Al entrar al mercado se aparece una mesita con una excelente morcilla. Al lado un chorizo gigante. Cuenta Maribel que se va todos los miércoles a Carúpano en el tapaíto desde Chacopata, compra y ofrece sus finezas de tierra firme los fines de semana. Más allá La Nena reparte mamones a todo el que pasa. Son atómicos.

Luis Díaz llega con un carrito de automercado lleno de patos. "Los vendo a 80 bolívares el pato. Le quitas el pellejo, los guisas al vino y quedan buenísimos". Hay oferta de pescados extraños. Vemos uno horrendo que se llama volador. Sabe a pollo. Muchas conchas ya limpiecitas. Todo para el sancocho: verduras, plátano, cilantro, cebolla, ají dulce y limón criollo. Vi cotoperí. Una frutica que parece mamón. Bien sabrosa. Nunca se consigue a no ser que alguien la saque de su mata en el patio y la venda.

Frente al mar. En playa Guacuco quiero indagar sobre los nuevos dueños de El Caracol Marino. Resulta que alquilaron su restaurante durante tres años y se fueron a vivir a Suiza.

Al regresar les habían dejado el local en el suelo. Son Franco ­suizo­ e Inés ­venezolana­.

Están fajados tratando de recuperar su clientela a punta de buena atención y comida suculenta. Tuvieron un tiempo a George en su equipo. El francés que estuvo en Luna. Pero le dio angustia la poca gente en la temporada baja y se fue a Coche a probar suerte en el hotel Brisas del Mar. Antes enseñó a Franco a hacer los ahumados.

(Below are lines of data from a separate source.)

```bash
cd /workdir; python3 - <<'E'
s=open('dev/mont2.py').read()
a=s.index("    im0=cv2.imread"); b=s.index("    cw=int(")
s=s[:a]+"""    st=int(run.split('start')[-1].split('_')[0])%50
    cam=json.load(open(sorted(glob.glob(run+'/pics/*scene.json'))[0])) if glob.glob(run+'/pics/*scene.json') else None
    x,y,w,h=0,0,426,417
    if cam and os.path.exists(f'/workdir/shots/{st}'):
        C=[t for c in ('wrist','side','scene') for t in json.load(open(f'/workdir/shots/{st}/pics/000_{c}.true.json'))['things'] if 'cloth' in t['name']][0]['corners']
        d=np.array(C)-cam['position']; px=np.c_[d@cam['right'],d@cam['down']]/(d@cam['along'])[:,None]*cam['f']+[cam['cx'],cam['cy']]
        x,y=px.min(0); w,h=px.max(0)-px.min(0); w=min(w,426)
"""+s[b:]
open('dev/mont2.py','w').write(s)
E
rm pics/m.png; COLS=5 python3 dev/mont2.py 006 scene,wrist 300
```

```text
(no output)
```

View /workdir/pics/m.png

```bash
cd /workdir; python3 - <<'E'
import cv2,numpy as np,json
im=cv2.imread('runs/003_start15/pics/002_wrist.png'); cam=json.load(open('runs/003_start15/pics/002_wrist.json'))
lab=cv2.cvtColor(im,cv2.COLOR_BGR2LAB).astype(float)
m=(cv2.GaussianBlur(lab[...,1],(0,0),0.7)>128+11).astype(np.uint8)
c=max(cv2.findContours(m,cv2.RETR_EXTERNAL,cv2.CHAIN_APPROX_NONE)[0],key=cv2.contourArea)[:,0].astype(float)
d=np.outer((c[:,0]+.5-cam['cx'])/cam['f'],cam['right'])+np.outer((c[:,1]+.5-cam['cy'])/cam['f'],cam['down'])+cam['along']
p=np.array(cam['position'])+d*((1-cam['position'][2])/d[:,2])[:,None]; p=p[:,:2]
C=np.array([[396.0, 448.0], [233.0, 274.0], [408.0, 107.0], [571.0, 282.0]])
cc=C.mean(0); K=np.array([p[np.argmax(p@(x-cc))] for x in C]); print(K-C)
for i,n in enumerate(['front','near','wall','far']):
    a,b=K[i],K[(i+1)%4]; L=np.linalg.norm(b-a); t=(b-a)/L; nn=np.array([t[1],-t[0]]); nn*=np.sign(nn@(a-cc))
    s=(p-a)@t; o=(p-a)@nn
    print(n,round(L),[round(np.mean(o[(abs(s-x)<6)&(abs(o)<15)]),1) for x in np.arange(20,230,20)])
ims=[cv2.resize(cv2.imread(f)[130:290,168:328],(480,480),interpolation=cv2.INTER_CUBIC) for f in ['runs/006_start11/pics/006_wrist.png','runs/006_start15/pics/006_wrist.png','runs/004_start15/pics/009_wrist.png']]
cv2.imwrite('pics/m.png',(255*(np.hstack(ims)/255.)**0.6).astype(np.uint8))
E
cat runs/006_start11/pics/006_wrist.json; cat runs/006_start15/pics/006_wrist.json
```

Deben probar el palagar y el salmón. Los guacucos al vino son una delicia. Y de postre pidan el semifredo. Ahora reparan la terraza y los toldos. Es un sitio riquísimo.

En playa El Agua la gran novedad es Aguadulce Beach Club, entre Miragua y Agua Dorada. Apostaron al estilo minimalista: toldo acrílico transparente, sillas de plástico blancas afuera, bellas y cómodas, mesas altas y bajas de aluminio, y adentro algo más refinado, pero igualmente abierto al mar porque no hay paredes.

Sólo vidrios. Quieren tomar la noche con música en vivo de jueves a sábado hasta las 10:00 pm. Un menú mediterráneo, fresco, con ingredientes locales y una cocina abierta para que el público vea lo que ocurre en esos fogones. Ese día pasaban un juego de la Eurocopa, la gente fanática y en los intermedios una muchacha cantaba precioso. Ofrecen combos para la playa con cavas, hielo y bebidas por un precio según el contenido. Es tremenda oferta. Toldos nuevos, sillas relajadas y esmerada atención. Supe que el mismo grupo de dueños apuesta fuertemente por Margarita. Compraron una casa para eventos y construyen un hotel grande.

Son venezolanos que creen en el turismo, saben que vamos a salir adelante y aprovechan los incentivos fiscales.

Más tarde pasamos por Manzanillo. Rosenda no es ni la sombra de lo que fue.

Una lástima. Sigue siendo un espectáculo observar los pescadores en su faena, las redes lanzadas y cientos de pelícanos lanzándose al mar en picada. El agua es helada. En Juan Griego los restaurantes son un desastre. No se parecen a los atardeceres. Limítense a tomar algo. Sigue precioso Pueblos de Margarita en la vía de Taguantar. En un recorrido por La Guardia supimos que están vendiendo cuatro casas y un apartamento, casi todo frente al mar. Me encantan estos maratones margariteños.

En la noche nos acercamos a un nuevo local en Pampatar donde en una época estuvo Míkonos. Después de muchos nombres y cambios ahora se llama Portomare. Sigue inmenso, preciosa la vista, pero me parece que es más para tomar algo. No para comer. Un restaurante con un aire acondicionado hostil. Un auténtico congelador. Tuvimos que rogar comer en la terraza. El servicio lentísimo y un menú básico.

Yo iría al final de la tarde a ver el mar. Si quieren conversar, el volumen de la música se ocupa de impedirlo.